My Introduction to Silos in the Workplace
My first professional job was in 2018 at a large national tech company. It was a typical corporate setting — cubicles, computers, people on phones, the usual buzz. Over time, I encountered the familiar roadblocks that come with such environments. One issue, in particular, captured my attention and became a focus of my efforts to improve the workplace: organizational silos.
Organizational silos — named after the ubiquitous grain silos you drive past in the rural countryside — refer to the compartmentalization of departments, teams, or units within an organization. These silos limit communication, collaboration, and knowledge sharing. The result? Redundant work, inefficiency, inconsistent decisions, and added bureaucracy.
Silos Are Not Just a Corporate Problem
In preparing for my PhD comprehensive exams, I have been immersed in readings on urban resilience, adaptive governance, and climate change. And as a precursor to this, I led a systematic literature review on urban climate resilience in Ontario. To my surprise, the issue of siloed work surfaces again and again — this time, in the academic and policy worlds.
Consider a few examples:
- Researchers from Yale University and the Resilient Cities Network found that only 20% of cities rated internal coordination among departments like health, environment, transportation, and urban planning as strong. They noted that “city governance is often siloed,” with fragmented teams tackling physical health, mental health, infrastructure, and sustainability in isolation.
- In an analysis of municipal resilience plans from ten U.S. cities, researchers emphasized the value of resilience planning in bridging policy silos. The 100 Resilient Cities initiative, launched by The Rockefeller Foundation in 2013, explicitly aimed to break down these barriers and promote interdepartmental collaboration.

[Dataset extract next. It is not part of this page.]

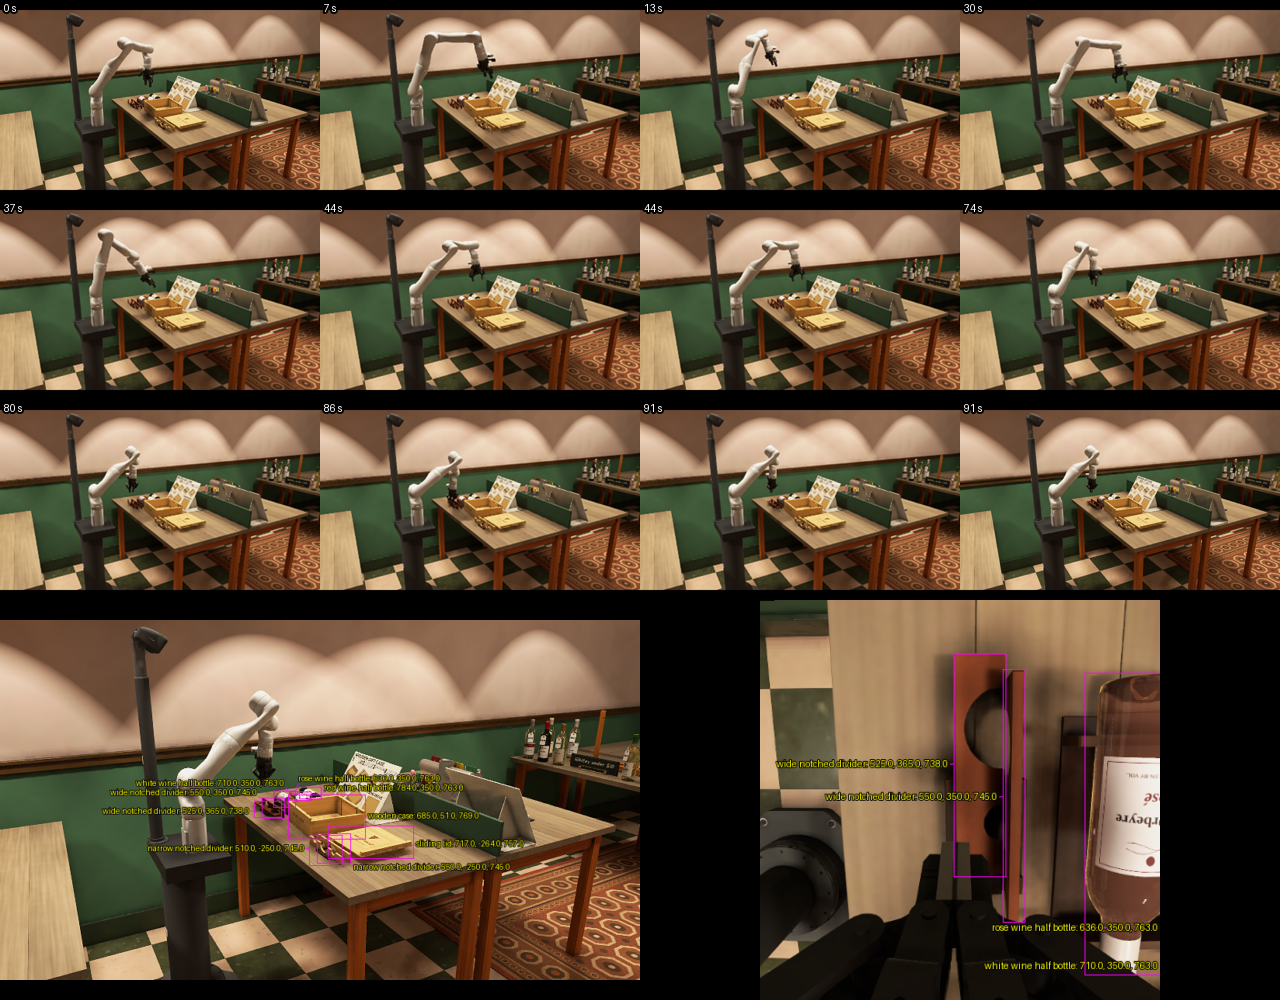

- A multinational research team examining urban resilience implementation highlighted policy and organizational silos as major obstacles. They called for a shift from rigid, technical, and short-term practices to more agile, diverse, and integrated systems, ultimately promoting better collaborative governance.
Urban Resilience Requires Integration
Climate change is an example of a wicked problem — deeply complex, interconnected, and resistant to simple solutions. Addressing it requires sustained investment, robust planning, and most critically, broad collaboration across all levels of society.
In the aftermath of climate-related disasters, we often witness extraordinary solidarity — neighbours helping neighbours, municipalities coordinating with provinces, and countries sending aid. These focusing events serve as catalysts for cooperation. But when it comes to preparing our communities in advance, our ability to work together falters. Why are we so effective in response, yet so challenged in prevention?
If we are to build resilient cities that can withstand climate impacts, we must move beyond reactive responses, and that means confronting the silos. Collaboration should not be a luxury reserved for crises. It must be the foundation of how we plan, govern, and adapt.